What the August IAEA report means
With the nation focusing on the brewing crisis in Syria and the anniversary of the March on Washington, it may have been easy to miss a very important bit of news: the release of the International Atomic Energy Agency’s (IAEA) third quarter report. Though it garnered less immediate coverage, the implications of this report are significant, especially as talks are set to resume between Iran and the IAEA in September.
The report concludes that while the Iranian nuclear program continues to advance, Iran is actually still a long way from having a nuclear weapon. In several critical areas, the program slowed. Iran’s supply of 20% enriched uranium – which could, at some point, be used to form the core of a weapon – saw only a marginal increase, and the commissioning of the Arak heavy-water reactor – which could be used to produce plutonium – was slowed.
This report, which comes at the end of former President Ahmadinejad’s administration, serves as a final report card for the progress of Iran’s nuclear program over the past eight years. As such, the report does not reflect the shifts made by incoming President Hassan Rouhani. In the three weeks since his inauguration, Rouhani has completely transformed the leadership of the Iranian nuclear program, and has signaled his willingness to negotiate a resolution to the years-long crisis the program has triggered.
The Bad News
Iran’s current stockpile of enriched uranium increased to 185.8kg, up from 182kg in the previous report. This small increase can be attributed to Iran’s continued conversion of enriched uranium into fuel plates for the Tehran Research Reactor, used to produce medical isotopes. The August report concludes that Iran has steadily increased its capacity to enrich uranium. Iran has installed 1,008 new-generation uranium enrichment centrifuges, which have not yet been tested, nor have produced enriched uranium. Iran has also installed 1,861 IR-1 centrifuges at the same enrichment plant.
The Good News
While these small increases may appear concerning, it is important to note that the report also shows that Iran is still significantly short of the amount of 20% medium enriched uranium (MEU) necessary to convert for one nuclear weapon. In fact, there has only been a 2.1% growth in Iran’s holding of 20% MEU since the previous IAEA report in May 2013, making this the smallest increase in MEU in the past four reporting periods. As it stands, Iran’s level of MEU remains well below the 240 kg to 250kg needed to make a bomb. Another opportunity for cautious optimism comes with Iran’s decision to delay commissioning the Arak heavy-water reactor. This delay is promising as Arak, when commissioned, will be capable of producing plutonium that could be used to build a nuclear weapon.

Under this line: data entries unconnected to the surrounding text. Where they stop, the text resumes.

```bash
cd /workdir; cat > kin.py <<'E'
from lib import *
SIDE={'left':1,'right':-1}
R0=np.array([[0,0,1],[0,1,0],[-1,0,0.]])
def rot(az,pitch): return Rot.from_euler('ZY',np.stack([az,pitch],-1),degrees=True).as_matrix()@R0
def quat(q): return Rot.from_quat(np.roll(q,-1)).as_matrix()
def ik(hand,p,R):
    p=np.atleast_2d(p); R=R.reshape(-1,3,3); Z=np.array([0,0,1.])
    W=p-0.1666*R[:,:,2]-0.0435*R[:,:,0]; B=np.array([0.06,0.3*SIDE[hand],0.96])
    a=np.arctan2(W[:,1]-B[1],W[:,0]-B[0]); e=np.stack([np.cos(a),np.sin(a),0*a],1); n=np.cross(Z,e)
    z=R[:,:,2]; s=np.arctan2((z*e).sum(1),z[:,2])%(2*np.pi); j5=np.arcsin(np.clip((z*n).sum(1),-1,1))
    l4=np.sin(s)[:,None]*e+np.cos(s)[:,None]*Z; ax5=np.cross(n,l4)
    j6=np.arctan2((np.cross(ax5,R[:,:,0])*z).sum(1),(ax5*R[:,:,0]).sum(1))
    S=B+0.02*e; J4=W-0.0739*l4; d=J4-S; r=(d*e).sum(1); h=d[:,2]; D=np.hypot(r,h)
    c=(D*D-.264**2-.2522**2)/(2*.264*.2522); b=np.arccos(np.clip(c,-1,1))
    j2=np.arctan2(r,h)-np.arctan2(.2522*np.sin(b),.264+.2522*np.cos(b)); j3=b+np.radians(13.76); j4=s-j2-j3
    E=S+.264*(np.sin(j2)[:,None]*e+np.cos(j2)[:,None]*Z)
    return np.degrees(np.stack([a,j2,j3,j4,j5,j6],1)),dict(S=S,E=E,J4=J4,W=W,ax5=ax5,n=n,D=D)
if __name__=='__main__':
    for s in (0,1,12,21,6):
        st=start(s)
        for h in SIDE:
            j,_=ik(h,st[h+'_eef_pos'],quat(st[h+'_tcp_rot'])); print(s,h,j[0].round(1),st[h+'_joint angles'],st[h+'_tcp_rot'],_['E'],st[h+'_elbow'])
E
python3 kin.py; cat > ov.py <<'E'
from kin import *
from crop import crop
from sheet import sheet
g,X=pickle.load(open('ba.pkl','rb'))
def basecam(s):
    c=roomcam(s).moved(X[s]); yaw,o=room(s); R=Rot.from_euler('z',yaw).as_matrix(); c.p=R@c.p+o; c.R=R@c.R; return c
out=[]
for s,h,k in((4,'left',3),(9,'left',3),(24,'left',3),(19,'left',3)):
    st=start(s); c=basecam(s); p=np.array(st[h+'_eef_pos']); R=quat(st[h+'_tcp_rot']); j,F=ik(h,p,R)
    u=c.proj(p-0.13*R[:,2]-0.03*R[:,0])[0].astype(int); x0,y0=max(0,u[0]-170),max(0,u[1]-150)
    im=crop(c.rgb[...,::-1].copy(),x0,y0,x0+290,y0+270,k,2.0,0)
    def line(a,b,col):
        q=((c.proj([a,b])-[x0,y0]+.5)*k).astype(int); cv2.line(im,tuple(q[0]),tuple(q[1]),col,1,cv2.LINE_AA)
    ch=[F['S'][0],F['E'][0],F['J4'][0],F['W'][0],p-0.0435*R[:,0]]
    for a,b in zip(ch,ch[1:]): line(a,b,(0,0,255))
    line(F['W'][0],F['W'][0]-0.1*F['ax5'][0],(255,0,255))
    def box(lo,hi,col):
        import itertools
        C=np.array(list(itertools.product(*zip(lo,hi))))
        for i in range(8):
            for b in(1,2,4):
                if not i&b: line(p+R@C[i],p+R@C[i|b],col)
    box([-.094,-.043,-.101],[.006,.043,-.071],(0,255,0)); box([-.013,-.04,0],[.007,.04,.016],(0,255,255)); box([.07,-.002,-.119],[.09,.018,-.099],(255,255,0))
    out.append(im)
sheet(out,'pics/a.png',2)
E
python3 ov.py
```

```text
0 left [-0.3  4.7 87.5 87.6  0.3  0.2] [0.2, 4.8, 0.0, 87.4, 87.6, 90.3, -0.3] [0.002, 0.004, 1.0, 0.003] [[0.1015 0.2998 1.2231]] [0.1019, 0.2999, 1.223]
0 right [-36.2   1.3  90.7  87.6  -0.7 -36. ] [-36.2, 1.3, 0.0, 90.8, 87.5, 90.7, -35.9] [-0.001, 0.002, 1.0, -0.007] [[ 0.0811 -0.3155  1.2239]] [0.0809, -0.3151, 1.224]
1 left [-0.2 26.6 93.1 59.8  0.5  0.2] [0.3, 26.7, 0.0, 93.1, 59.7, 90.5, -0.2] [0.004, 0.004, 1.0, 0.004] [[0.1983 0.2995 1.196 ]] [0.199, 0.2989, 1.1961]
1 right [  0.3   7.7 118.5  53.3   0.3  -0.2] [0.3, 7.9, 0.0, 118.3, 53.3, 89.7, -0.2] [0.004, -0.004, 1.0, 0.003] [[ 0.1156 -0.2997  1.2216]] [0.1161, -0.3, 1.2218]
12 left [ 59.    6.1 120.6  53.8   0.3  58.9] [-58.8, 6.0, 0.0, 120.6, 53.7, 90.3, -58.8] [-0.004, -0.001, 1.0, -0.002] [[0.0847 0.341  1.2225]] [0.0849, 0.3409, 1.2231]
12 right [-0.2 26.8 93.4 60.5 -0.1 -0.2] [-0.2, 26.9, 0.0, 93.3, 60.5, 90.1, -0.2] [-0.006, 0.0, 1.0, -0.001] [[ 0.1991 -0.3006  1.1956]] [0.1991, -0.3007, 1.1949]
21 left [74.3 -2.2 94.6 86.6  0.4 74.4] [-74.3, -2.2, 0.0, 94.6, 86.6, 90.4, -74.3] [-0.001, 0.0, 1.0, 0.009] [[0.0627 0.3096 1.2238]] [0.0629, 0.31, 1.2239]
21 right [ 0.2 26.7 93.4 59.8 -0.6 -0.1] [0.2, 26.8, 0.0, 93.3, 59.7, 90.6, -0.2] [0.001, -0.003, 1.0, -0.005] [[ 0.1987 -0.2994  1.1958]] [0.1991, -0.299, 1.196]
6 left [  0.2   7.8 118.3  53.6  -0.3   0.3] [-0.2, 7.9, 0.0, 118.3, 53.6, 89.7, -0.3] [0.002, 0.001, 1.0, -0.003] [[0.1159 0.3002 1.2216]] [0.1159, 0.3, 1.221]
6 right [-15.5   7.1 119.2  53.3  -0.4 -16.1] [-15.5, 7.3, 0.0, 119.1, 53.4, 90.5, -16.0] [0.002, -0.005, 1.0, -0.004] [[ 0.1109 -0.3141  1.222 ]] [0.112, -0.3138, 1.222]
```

The material in this report indicates that the U.S. still has time to reach a diplomatic solution. Iran has not yet reached “critical capability” – having enough enriched uranium to produce one bomb. Kelsey Davenport and Daryl Kimball, of the Arms Control Association, note it is exceptionally unlikely that Iran could achieve this capability without being detected by the international community. If Iran made the decision to build a weapon, they explain, “it would need to expel IAEA inspectors, use existing facilities and stockpiles to produce weapons grade uranium, and probably test a nuclear device, all of which would raise the alarm to the international community.”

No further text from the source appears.